Bauman Zachary M, Phillips Paige, Cantrell Emily, Raposo-Hadley Ashley, Patel Megha, Evans Charity H, Kamien Andrew
Division of Trauma, Emergency General Surgery and Critical Care Surgery, Department of Surgery, University of Nebraska Medical Center, 983280 Nebraska Medical Center, Omaha, NE, 68198-3280, USA.
World J Surg. 2022 Oct;46(10):2344-2349. doi: 10.1007/s00268-022-06659-x. Epub 2022 Jul 18.
Isolated hip fractures (IHF) are common injuries in the elderly. Controversy exists about which hospital service is best suited to manage these patients. We hypothesize that baseline patient severity of illness (SOI) score drives patient outcomes, not the hospital service managing these patients.
Retrospective review of all IHF patients from 2014 to 2018 at our Level 1 trauma center. Basic demographics were obtained. Patients were divided into service line they were admitted; surgical vs non-surgical. Primary outcomes included hospital length of stay (HLOS), time to OR, time to VTE prophylaxis, complication rate (defined by the Trauma Quality Improvement Program), 30-day mortality, and readmissions. SOI score (which is DRG-based) was controlled to see if any differences in primary outcomes occurred between cohorts. Chi-square was used for categorical variables and regression analysis for continuous variables. Significance was p < 0.05.
A total of 366 total patients were analyzed with the same ISS. A total of 102 were admitted to a surgical service and 264 to a non-surgical service. Average overall age was 80 year, 66.9% were female, and 86% were Caucasian. There was no statistical difference between outcomes when comparing admitting services. Controlling for SOI score, there was no difference between admitting service for outcomes as well. SOI score was a significant predictor for increased HLOS and complication occurrence (p < 0.001) via regression analysis, with a 6.06-fold increase in complication rate from mild to moderate SOI score (p = 0.001).

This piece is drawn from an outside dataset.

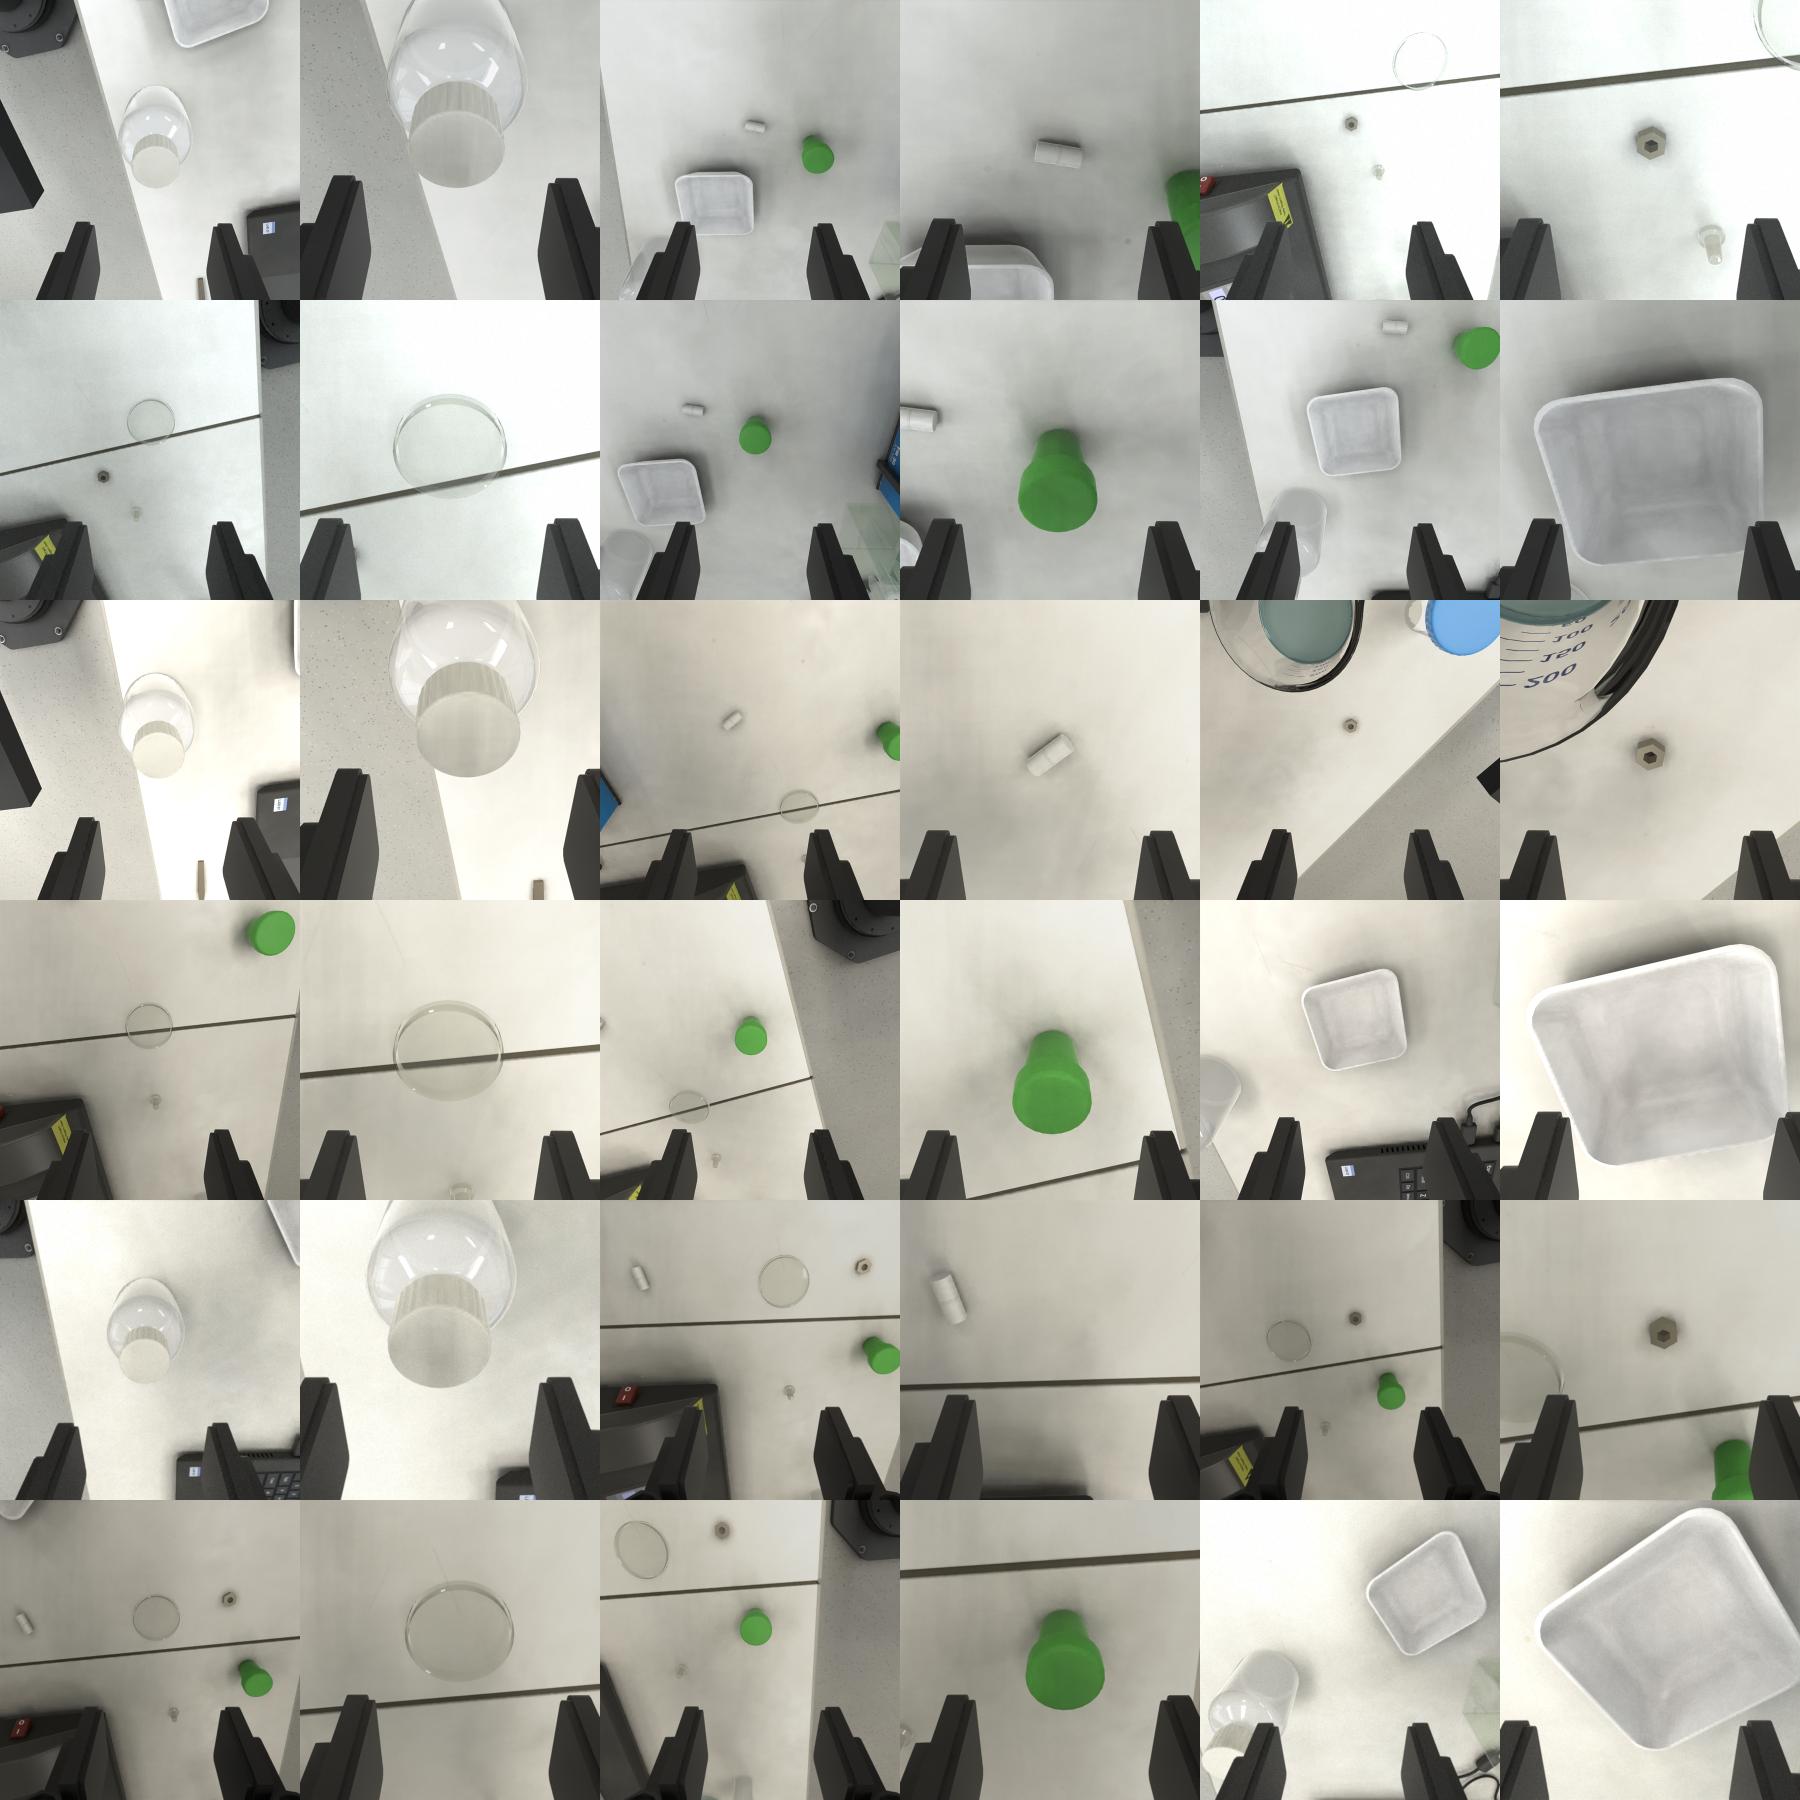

There is no difference in outcomes based on admitting service and process measures. However, the SOI score is perhaps a better predictor of outcomes for isolated hip fracture patients.
孤立性髋部骨折(IHF)是老年人常见的损伤。关于哪种医院服务最适合管理这些患者存在争议。我们假设患者的基线疾病严重程度(SOI)评分决定患者的预后,而非管理这些患者的医院服务。
对2014年至2018年在我们的一级创伤中心的所有IHF患者进行回顾性研究。获取基本人口统计学数据。患者根据其入院的服务线进行分组;手术组与非手术组。主要结局包括住院时间(HLOS)、手术时间、开始静脉血栓栓塞症(VTE)预防的时间、并发症发生率(由创伤质量改进计划定义)、30天死亡率和再入院率。控制SOI评分(基于诊断相关分组)以观察队列之间主要结局是否存在差异。分类变量采用卡方检验,连续变量采用回归分析。显著性水平为p < 0.05。
共分析了366例具有相同损伤严重度评分(ISS)的患者。其中102例入住手术服务线,264例入住非手术服务线。平均总体年龄为80岁,66.9%为女性,86%为白种人。比较不同入院服务线时,结局之间无统计学差异。控制SOI评分后,不同入院服务线的结局也无差异。通过回归分析,SOI评分是HLOS增加和并发症发生的显著预测因素(p < 0.001),从轻度到中度SOI评分,并发症发生率增加6.06倍(p = 0.001)。
基于入院服务和流程指标,结局没有差异。然而,SOI评分可能是孤立性髋部骨折患者结局的更好预测指标。